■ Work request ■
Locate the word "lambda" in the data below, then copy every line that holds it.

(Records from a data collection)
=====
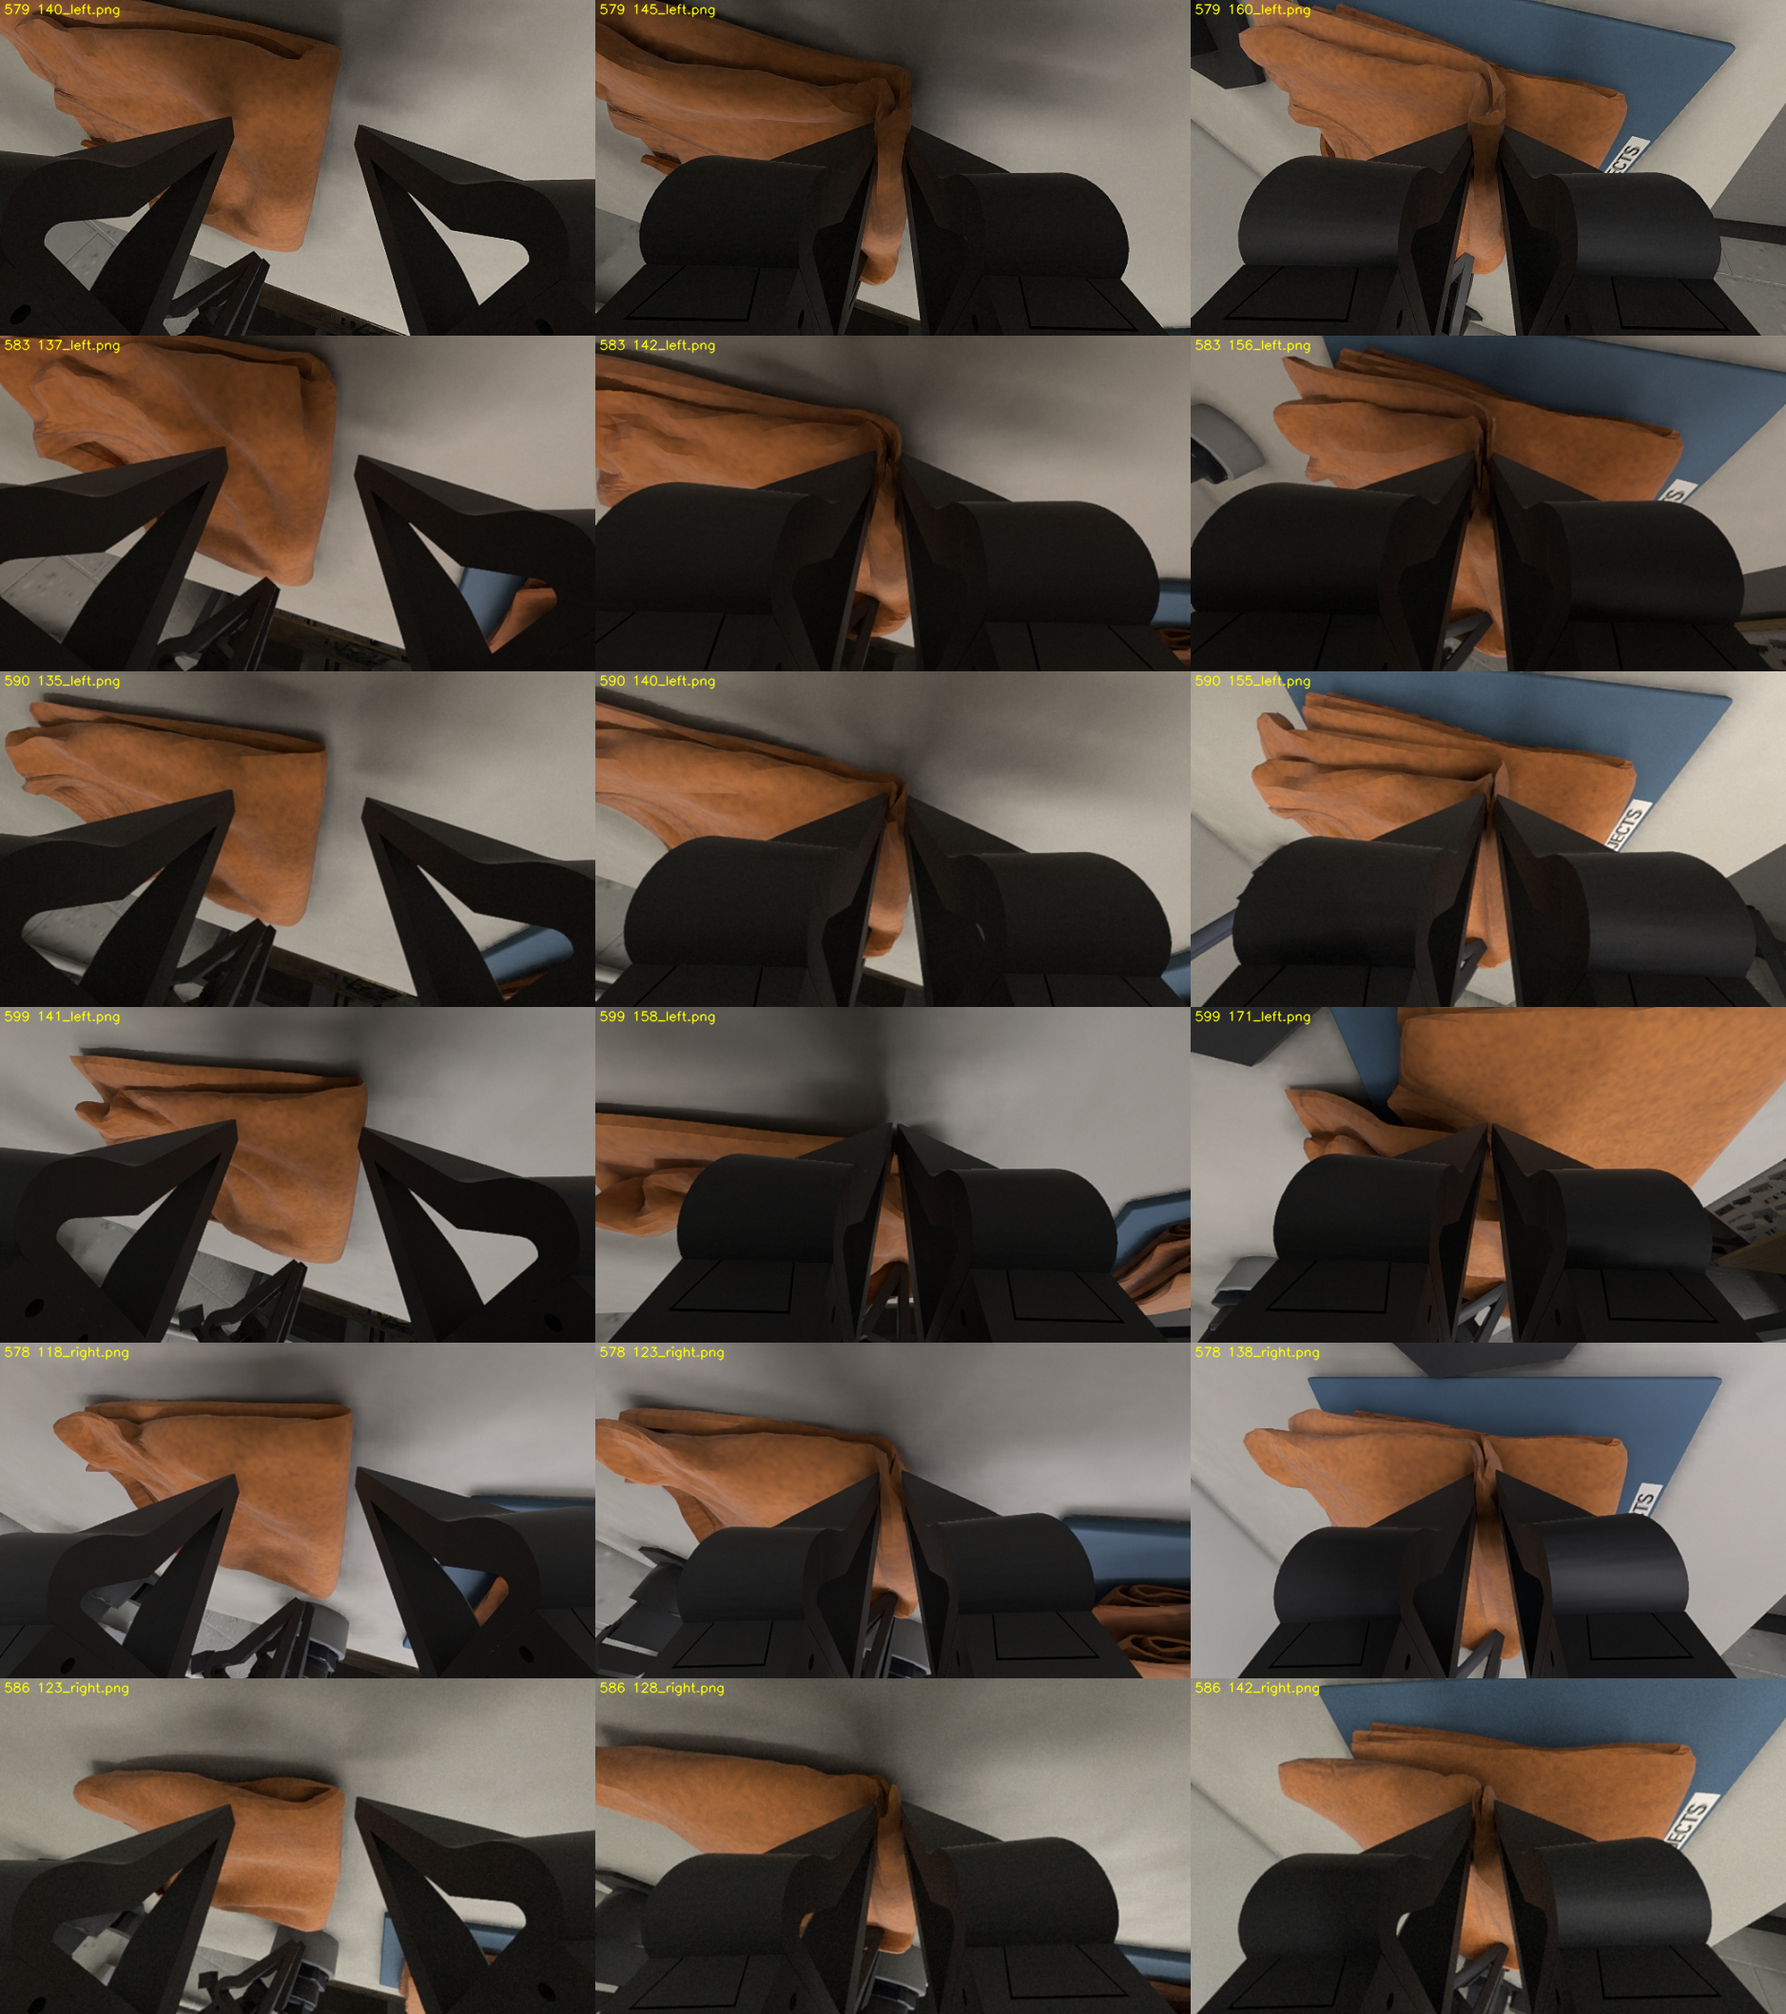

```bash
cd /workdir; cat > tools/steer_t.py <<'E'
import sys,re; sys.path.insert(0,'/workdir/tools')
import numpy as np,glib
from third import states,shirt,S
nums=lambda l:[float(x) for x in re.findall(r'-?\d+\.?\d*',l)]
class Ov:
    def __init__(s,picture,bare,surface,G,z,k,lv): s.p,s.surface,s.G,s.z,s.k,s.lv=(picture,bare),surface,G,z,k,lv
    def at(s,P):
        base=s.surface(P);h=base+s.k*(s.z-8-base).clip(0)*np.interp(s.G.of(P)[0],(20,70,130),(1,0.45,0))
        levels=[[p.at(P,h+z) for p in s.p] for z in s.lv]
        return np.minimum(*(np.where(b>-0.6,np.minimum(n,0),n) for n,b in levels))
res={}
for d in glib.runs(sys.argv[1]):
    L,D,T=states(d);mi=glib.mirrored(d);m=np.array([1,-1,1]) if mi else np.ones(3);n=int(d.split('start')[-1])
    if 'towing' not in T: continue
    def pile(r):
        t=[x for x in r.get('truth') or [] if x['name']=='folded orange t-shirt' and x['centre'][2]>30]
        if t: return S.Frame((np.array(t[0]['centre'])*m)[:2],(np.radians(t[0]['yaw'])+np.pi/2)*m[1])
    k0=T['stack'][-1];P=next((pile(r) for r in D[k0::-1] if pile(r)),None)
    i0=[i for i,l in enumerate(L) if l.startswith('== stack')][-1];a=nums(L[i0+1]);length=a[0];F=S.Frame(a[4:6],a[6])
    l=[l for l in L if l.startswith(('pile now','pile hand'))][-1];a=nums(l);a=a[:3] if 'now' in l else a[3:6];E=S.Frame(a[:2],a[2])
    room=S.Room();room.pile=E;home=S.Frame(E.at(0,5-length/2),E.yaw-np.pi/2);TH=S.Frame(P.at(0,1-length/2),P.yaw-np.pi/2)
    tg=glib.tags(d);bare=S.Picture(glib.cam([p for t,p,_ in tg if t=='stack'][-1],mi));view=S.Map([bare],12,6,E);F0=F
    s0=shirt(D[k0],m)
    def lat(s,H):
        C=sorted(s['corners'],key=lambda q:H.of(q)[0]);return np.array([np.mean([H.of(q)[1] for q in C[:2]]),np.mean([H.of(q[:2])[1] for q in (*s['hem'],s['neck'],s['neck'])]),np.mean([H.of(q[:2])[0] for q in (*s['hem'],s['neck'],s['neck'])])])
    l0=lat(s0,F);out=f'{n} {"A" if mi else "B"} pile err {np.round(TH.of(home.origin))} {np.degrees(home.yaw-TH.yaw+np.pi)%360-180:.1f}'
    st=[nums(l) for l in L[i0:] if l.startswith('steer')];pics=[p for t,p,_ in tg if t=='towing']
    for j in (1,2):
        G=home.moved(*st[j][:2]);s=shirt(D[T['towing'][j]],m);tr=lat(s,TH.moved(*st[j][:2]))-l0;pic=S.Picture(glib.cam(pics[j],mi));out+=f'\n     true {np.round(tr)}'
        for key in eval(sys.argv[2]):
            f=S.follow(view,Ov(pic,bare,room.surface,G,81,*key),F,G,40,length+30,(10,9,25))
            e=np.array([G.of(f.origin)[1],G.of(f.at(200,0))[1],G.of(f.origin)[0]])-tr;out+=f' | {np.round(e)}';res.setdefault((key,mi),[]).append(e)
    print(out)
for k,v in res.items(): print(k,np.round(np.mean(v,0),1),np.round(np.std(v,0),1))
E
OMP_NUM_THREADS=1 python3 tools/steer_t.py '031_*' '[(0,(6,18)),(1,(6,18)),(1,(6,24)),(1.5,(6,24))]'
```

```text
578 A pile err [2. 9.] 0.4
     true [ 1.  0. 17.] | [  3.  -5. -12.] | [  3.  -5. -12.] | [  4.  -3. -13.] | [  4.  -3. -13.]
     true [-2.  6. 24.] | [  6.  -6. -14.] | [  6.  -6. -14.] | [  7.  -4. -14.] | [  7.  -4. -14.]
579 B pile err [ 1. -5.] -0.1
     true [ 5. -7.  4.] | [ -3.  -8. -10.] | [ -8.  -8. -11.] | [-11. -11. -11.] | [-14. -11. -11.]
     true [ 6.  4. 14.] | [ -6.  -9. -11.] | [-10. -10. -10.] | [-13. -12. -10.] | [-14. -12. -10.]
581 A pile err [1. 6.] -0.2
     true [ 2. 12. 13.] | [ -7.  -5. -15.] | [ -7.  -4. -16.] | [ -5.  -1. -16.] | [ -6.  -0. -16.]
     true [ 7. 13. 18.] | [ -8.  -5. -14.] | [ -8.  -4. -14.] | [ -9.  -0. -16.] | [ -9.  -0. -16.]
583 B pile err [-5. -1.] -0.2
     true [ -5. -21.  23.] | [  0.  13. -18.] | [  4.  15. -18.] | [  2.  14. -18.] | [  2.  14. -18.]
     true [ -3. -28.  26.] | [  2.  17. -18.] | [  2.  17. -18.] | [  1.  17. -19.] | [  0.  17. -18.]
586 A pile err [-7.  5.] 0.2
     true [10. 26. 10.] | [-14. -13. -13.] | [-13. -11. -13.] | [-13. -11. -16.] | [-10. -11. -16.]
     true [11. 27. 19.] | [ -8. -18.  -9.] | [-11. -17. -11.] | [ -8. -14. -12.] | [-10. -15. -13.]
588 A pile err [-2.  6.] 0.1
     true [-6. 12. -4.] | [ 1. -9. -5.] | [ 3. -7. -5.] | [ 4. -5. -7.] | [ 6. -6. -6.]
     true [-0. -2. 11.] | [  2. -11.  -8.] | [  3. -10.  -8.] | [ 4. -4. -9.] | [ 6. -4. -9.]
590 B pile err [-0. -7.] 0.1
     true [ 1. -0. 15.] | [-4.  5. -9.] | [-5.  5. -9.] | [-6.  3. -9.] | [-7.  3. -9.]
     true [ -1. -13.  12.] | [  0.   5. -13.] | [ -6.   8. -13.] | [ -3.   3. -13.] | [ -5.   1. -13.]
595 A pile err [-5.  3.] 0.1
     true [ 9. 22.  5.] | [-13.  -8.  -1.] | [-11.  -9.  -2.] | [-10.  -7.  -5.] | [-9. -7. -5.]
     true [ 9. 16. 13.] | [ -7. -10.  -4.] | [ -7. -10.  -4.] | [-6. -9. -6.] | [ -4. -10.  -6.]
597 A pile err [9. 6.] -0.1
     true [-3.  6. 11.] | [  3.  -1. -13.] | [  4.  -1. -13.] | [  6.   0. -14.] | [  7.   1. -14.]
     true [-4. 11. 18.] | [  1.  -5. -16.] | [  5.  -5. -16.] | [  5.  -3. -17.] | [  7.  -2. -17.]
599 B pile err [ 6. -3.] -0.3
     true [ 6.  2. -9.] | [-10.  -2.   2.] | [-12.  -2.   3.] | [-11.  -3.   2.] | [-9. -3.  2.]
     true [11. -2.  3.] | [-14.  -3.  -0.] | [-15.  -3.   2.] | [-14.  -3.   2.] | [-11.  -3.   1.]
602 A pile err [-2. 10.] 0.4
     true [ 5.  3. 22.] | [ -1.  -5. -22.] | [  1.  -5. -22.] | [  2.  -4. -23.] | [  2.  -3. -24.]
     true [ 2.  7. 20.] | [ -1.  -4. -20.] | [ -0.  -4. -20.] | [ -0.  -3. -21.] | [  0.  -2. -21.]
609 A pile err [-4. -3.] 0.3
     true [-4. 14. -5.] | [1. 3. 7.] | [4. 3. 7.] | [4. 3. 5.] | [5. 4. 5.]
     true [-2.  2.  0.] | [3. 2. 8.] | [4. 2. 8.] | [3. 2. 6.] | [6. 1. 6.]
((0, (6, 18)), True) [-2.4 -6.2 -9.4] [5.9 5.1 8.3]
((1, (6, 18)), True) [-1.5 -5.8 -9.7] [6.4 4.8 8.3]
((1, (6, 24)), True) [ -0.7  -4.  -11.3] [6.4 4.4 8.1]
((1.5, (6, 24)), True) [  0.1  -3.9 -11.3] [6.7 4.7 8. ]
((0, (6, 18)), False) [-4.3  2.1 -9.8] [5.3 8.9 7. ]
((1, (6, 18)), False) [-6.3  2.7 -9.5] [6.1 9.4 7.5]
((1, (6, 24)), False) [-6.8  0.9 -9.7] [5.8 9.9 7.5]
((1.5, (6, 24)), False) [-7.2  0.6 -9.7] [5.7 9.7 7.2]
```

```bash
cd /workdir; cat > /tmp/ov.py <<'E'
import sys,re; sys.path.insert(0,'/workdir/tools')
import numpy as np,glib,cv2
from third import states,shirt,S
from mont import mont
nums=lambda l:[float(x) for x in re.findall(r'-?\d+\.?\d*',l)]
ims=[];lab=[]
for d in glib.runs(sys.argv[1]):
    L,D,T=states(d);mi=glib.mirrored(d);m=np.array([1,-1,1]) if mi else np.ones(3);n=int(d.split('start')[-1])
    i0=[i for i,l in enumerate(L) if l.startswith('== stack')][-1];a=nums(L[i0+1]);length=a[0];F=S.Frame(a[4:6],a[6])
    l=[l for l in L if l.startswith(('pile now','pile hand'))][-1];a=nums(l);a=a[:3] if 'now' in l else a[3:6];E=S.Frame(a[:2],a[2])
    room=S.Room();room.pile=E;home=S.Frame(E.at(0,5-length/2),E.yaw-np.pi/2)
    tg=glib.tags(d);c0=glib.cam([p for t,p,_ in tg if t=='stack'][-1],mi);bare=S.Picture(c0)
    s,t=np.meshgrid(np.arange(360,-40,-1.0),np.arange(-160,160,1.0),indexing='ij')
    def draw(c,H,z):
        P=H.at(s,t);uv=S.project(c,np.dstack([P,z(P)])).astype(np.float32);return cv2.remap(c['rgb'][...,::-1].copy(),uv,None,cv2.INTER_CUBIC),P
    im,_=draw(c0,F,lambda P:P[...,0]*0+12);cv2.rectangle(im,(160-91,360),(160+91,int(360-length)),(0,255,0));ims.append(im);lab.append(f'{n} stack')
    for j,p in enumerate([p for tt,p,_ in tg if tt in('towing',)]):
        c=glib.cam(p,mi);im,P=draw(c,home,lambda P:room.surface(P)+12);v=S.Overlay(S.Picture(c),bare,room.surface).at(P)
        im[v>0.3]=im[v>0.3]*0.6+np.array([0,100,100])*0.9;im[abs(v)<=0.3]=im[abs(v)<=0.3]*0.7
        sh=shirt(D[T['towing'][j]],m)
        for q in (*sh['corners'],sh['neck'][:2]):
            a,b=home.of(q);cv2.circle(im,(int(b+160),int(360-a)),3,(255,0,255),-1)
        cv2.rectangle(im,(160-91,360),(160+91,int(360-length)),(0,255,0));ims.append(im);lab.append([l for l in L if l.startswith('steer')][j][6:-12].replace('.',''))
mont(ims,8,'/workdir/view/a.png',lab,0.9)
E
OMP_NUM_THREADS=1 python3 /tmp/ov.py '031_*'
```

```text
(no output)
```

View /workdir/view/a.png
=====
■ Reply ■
nums=lambda l:[float(x) for x in re.findall(r'-?\d+\.?\d*',l)]
        C=sorted(s['corners'],key=lambda q:H.of(q)[0]);return np.array([np.mean([H.of(q)[1] for q in C[:2]]),np.mean([H.of(q[:2])[1] for q in (*s['hem'],s['neck'],s['neck'])]),np.mean([H.of(q[:2])[0] for q in (*s['hem'],s['neck'],s['neck'])])])
nums=lambda l:[float(x) for x in re.findall(r'-?\d+\.?\d*',l)]
    im,_=draw(c0,F,lambda P:P[...,0]*0+12);cv2.rectangle(im,(160-91,360),(160+91,int(360-length)),(0,255,0));ims.append(im);lab.append(f'{n} stack')
        c=glib.cam(p,mi);im,P=draw(c,home,lambda P:room.surface(P)+12);v=S.Overlay(S.Picture(c),bare,room.surface).at(P)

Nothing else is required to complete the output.